Tuesday, June 18, 2013

Boxed at Happy Child

After a year-long hiatus and his brief run as head chef at Leslieville's wine bar Skin + Bones, chef Matthew Sullivan (@GastroMatthew) returns to Boxed (Twitter: @BoxedToronto, Facebook: BOXED), a pop-up dinner series launched by Sullivan himself two years ago. 

Boxed's latest dinner took place on June 3rd & 4th at the Queen West bar Happy Child (Twitter: @happychildbarFacebook: Happy Child) and at $70 per head, guests were served a Taiwanese-style, locally-sourced six-course meal alongside drink pairings.  

Similar to the supper club's previous events, tickets to this Boxed dinner were sold online with the event's location revealed through email a couple of days prior.
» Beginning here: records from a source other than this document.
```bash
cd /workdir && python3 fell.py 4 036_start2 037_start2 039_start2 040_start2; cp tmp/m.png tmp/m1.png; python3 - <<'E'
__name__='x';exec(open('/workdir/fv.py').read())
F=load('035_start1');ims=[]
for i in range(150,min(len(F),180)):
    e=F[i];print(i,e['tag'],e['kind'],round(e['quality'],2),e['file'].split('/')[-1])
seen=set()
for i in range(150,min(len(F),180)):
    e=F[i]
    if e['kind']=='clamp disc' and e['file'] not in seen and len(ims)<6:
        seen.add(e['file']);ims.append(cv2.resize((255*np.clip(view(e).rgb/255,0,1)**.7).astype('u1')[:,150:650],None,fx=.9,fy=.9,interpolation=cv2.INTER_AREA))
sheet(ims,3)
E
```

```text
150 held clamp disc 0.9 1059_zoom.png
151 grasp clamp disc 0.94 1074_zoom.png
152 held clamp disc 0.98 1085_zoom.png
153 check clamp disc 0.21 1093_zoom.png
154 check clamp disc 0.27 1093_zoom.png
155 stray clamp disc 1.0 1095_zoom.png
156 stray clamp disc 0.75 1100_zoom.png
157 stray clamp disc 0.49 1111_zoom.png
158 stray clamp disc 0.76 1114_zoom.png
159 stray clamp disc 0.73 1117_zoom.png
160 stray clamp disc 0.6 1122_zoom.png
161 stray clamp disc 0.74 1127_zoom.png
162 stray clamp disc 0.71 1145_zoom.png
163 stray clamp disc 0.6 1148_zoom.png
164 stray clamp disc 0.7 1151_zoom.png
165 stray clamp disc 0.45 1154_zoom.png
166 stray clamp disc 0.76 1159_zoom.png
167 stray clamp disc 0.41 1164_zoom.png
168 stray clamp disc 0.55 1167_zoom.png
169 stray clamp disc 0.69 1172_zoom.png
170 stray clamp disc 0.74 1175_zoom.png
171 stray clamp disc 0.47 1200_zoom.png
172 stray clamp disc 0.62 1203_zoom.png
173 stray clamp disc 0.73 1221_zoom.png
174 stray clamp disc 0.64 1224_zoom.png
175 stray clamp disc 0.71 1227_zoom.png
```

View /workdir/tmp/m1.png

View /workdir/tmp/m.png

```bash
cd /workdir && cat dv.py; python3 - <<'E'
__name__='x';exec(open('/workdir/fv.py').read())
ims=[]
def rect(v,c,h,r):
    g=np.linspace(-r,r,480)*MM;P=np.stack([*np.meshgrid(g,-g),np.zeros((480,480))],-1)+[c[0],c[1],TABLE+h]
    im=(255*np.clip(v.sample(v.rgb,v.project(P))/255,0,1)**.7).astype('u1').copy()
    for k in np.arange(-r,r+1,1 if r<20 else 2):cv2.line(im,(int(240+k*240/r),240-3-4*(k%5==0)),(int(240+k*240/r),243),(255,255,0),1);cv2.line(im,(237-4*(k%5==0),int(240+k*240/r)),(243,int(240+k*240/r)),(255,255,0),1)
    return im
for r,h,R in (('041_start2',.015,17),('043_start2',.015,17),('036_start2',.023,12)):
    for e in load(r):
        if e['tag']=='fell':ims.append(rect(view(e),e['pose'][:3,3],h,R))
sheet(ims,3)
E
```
Courses that night were paired with a selection of cocktails and Ontario VQA wines chosen by Sullivan.

Here's what we had:

Beef tartar with XO sauce

Shumai - Shrimp cream, dried scallop and pork consomme, foie gras mousse 

Salmon belly with fried rice, maple syrup and foie gras

Beef and fermented mushroom broth with toasted noodles, beef tendon and black cod

Oysters with fermented mushroom vinegar topped with scallions

Fried tofu with smoked pepper mayo, seaweed, smelts, shishito peppers and burnt honey

Lake Erie perch on lobster congee with BC side stripes and fried shallot

Charred then slow cooked beef cheek in XO sauce served on steamed Asian greens

Torched custard, stewed strawberries, tapioca and doughnuts

Chef Sullivan, who has staged at Din Tai Fung in Taipei last year, really showed his love for Asian cuisine at this Boxed dinner (Din Tai Fung, best known for their xiaolongbao, is an award-winning restaurant in Taiwan.) Sullivan incorporated many popular ingredients used in Asian cooking that I am very familiar with (and love!) such as XO sauce, various types of dried seafood, congee, as well as beef cheeks and beef tendons. Highlights for me that night were Sullivan's clever use of XO sauce in the beef tartare - it was one clean and tasty bite! A great start to the evening. I really enjoyed the perfectly cooked noodles too, and as for the beef and mushroom fermented broth? WOW. It was so fragrant and robust n flavour...it was almost like.... natural MSG :) The spicy, fried tofu topped with a crunchy medley of peanuts, seaweed, smelts and a light drizzle of pepper mayo was delightful. The incorporation of congee with the Lake Erie perch was very unique and creative. Even the dessert, made by Happy Child's co-owner and chef Fan Zhang, continued with the night's Asian theme by pairing tapioca to the ever-so-popular doughnut snack.